About TScan Therapeutics, Inc. TScan is a clinical-stage biopharmaceutical company focused on the development of T cell receptor (TCR)-engineered T cell therapies (TCR-T) for the treatment of patients with cancer. The Company's lead TCR-T therapy candidates, TSC-100 and TSC-101, are in development for the treatment of patients with hematologic malignancies to eliminate residual disease and prevent relapse after allogeneic hematopoietic cell transplantation.
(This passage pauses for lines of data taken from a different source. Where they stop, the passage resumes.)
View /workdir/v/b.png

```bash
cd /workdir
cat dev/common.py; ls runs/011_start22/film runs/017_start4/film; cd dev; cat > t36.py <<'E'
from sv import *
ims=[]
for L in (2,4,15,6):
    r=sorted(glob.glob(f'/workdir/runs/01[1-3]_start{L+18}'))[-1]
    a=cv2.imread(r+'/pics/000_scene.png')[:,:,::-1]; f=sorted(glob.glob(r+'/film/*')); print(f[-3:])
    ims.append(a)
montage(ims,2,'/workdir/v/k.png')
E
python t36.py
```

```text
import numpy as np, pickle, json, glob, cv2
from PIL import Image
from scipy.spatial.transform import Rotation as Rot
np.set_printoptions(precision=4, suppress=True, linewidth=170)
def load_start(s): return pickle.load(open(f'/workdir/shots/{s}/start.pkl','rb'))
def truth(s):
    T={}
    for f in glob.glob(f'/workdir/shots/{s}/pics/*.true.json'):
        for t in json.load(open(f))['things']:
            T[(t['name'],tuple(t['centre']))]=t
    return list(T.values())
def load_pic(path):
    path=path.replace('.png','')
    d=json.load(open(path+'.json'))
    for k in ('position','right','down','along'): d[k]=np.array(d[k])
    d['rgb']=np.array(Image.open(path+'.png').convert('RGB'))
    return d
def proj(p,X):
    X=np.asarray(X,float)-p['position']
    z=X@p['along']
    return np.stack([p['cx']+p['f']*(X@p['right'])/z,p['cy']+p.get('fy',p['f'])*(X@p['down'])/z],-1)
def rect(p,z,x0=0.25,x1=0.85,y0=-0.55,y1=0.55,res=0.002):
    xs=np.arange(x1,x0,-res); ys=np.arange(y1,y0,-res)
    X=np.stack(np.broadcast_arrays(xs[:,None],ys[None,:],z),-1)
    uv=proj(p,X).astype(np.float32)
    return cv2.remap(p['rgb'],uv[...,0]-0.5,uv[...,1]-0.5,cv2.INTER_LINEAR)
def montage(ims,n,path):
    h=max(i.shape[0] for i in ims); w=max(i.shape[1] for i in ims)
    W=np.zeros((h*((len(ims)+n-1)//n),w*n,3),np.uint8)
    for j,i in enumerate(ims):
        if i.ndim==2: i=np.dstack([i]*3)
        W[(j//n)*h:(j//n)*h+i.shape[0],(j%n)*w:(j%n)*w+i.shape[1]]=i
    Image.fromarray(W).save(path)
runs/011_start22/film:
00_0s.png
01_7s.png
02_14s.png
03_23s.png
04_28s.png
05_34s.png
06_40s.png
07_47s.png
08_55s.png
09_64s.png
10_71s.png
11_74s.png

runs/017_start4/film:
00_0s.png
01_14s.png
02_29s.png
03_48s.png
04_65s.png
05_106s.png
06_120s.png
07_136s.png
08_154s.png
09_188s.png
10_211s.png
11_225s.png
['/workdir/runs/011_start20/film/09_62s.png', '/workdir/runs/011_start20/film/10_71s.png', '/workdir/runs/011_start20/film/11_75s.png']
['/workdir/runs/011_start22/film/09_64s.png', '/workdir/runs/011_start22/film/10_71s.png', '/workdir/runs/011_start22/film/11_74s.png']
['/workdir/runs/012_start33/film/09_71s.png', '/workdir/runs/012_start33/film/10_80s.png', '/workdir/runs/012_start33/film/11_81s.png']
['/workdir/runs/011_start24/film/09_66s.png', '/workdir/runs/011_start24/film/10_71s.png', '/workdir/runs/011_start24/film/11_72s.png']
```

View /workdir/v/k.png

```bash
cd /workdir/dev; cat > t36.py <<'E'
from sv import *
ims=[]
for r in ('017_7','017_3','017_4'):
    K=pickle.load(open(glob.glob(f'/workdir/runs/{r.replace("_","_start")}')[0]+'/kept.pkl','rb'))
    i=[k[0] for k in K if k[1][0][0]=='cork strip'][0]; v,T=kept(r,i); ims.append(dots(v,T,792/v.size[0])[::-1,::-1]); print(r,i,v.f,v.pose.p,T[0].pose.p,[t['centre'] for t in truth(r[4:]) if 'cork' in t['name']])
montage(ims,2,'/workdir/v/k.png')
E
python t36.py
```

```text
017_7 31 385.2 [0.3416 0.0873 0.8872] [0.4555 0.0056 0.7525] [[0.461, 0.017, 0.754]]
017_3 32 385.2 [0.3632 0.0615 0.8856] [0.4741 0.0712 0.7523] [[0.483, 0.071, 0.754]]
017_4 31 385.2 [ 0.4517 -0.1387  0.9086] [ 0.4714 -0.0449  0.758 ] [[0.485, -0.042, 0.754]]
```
The Company is also developing multiplexed TCR-T therapy candidates for the treatment of various solid tumors.

The Company has developed and continues to build its ImmunoBank, the Company's repository of therapeutic TCRs that recognize diverse targets and are associated with multiple HLA types, to provide customized multiplexed TCR-T therapies for patients with a variety of solid tumors. Forward-Looking Statements This release contains forward-looking statements within the meaning of the Private Securities Litigation Reform Act of 1995, including, but not limited to, express or implied statements regarding the Company's plans, progress, and timing relating to the Company's hematologic malignancies programs, including the enrollment of patients and presentation of data, the structure, timing and success of the Company's planned preclinical development, submission of INDs, and clinical trials, the potential benefits of any of the Company's proprietary platforms, multiplexing, or current or future product candidates in treating patients, and the Company's goals and strategy. TScan intends such forward-looking statements to be covered by the safe harbor provisions for forward-looking statements contained in Section 21E of the Securities Exchange Act of 1934 and the Private Securities Litigation Reform Act of 1995.